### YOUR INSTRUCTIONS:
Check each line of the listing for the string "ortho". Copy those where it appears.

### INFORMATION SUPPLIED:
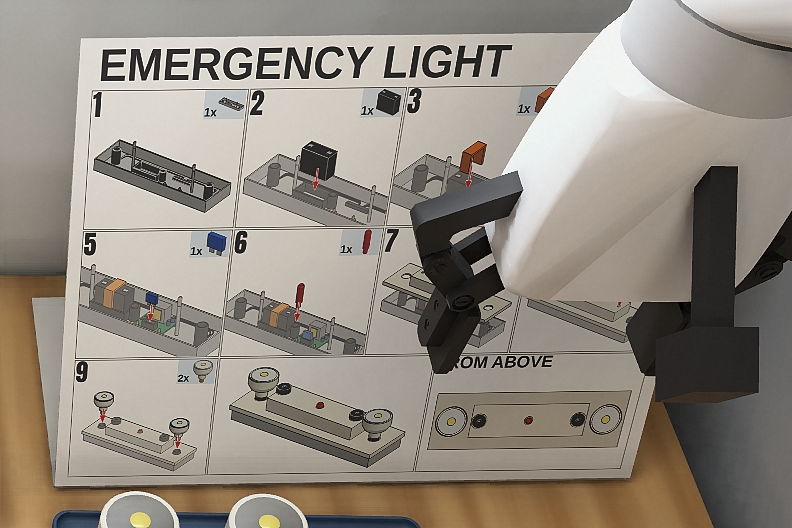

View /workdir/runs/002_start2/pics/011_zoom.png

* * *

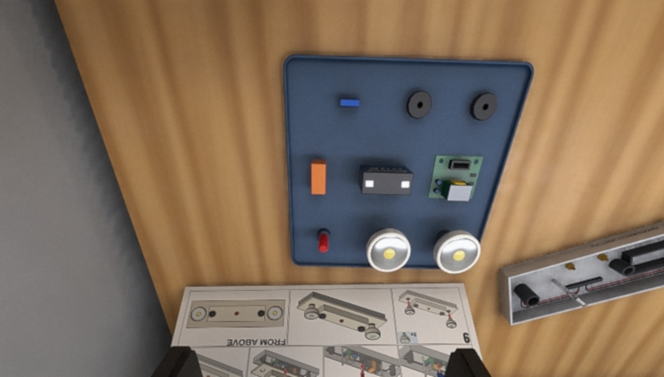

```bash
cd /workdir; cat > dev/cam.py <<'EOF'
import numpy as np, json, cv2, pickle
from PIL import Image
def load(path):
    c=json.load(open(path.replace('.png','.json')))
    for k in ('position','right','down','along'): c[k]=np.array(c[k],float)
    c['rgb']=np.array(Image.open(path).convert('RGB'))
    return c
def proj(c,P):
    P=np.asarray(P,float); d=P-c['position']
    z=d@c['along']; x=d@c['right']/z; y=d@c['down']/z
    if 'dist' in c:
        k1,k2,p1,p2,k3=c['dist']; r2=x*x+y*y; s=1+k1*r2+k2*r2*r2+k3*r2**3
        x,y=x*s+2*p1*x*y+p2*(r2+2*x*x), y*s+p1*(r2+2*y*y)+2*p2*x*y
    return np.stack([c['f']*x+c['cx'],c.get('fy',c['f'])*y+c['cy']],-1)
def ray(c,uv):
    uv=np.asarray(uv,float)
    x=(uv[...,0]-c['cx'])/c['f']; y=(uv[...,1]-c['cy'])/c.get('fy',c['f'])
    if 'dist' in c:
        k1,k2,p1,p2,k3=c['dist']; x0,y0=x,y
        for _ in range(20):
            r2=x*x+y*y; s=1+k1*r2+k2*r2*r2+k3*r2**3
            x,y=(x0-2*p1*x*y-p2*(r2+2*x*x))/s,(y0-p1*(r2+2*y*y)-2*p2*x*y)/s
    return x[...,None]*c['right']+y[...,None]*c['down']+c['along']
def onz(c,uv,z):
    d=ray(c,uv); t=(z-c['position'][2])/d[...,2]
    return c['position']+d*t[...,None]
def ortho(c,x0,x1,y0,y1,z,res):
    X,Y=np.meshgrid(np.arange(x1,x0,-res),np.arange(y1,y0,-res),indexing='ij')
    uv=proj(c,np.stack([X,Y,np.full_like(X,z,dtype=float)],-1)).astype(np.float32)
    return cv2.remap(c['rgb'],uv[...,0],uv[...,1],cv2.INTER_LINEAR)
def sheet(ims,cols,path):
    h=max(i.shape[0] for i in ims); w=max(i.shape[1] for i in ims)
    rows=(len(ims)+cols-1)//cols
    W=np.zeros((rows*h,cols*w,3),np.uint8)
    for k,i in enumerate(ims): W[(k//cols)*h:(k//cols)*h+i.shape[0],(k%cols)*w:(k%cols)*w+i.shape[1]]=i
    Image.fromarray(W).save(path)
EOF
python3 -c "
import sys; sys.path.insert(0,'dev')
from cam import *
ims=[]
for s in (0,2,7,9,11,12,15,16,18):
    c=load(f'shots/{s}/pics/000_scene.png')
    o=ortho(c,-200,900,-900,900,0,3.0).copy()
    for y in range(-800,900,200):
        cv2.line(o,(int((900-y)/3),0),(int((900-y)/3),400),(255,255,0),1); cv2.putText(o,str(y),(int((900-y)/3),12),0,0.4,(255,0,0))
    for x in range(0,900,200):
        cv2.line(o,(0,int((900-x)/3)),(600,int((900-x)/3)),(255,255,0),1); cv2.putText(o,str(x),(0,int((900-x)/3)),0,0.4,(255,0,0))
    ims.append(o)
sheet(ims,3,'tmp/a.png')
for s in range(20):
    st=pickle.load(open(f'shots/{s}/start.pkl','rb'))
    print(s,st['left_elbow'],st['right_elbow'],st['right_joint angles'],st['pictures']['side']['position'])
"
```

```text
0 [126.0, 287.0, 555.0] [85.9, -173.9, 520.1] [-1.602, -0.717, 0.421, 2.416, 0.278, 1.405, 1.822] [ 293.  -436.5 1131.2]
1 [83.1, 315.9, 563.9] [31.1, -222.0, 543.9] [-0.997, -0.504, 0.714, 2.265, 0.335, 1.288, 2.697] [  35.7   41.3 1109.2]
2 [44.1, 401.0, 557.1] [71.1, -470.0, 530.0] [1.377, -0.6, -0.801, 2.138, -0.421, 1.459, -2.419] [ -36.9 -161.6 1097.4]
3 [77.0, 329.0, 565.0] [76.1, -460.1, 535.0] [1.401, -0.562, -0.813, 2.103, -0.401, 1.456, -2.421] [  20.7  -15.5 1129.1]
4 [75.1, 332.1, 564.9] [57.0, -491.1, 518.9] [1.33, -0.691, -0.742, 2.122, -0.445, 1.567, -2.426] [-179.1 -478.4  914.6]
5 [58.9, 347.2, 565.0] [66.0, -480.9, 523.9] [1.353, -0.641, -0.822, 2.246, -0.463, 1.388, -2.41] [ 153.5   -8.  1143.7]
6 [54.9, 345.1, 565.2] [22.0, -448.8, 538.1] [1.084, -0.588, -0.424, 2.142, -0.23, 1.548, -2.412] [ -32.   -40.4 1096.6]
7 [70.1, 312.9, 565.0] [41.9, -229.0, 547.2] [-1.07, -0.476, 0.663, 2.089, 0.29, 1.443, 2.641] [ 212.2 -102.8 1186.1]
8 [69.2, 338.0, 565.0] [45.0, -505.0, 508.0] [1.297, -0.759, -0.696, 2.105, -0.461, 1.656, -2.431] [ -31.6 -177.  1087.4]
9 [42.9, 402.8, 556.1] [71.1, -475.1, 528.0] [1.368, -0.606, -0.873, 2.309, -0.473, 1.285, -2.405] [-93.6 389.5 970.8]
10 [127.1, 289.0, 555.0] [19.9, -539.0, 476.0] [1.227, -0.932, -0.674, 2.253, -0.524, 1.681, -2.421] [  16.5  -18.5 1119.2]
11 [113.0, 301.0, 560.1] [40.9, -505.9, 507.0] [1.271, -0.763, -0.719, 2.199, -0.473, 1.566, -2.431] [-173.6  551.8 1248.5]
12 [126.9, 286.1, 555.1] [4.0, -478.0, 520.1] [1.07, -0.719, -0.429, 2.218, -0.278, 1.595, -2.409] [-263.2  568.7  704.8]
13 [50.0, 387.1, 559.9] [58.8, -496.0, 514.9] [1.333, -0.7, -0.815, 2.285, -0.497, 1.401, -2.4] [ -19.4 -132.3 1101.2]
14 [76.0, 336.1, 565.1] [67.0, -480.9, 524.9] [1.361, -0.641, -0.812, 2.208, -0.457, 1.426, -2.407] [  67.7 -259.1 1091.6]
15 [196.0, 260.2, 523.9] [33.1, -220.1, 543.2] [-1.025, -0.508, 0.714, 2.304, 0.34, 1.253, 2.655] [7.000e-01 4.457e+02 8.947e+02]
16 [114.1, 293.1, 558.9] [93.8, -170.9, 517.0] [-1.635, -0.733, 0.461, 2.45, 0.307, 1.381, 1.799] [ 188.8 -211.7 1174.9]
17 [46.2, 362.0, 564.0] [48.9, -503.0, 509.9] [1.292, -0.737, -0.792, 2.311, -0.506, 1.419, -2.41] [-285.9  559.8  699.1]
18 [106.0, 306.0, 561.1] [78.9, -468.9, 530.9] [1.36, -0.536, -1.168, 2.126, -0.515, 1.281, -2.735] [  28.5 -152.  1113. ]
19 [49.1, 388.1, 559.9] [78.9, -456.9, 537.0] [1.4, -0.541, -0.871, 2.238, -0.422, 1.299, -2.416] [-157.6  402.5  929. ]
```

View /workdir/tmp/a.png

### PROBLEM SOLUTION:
def ortho(c,x0,x1,y0,y1,z,res):
    o=ortho(c,-200,900,-900,900,0,3.0).copy()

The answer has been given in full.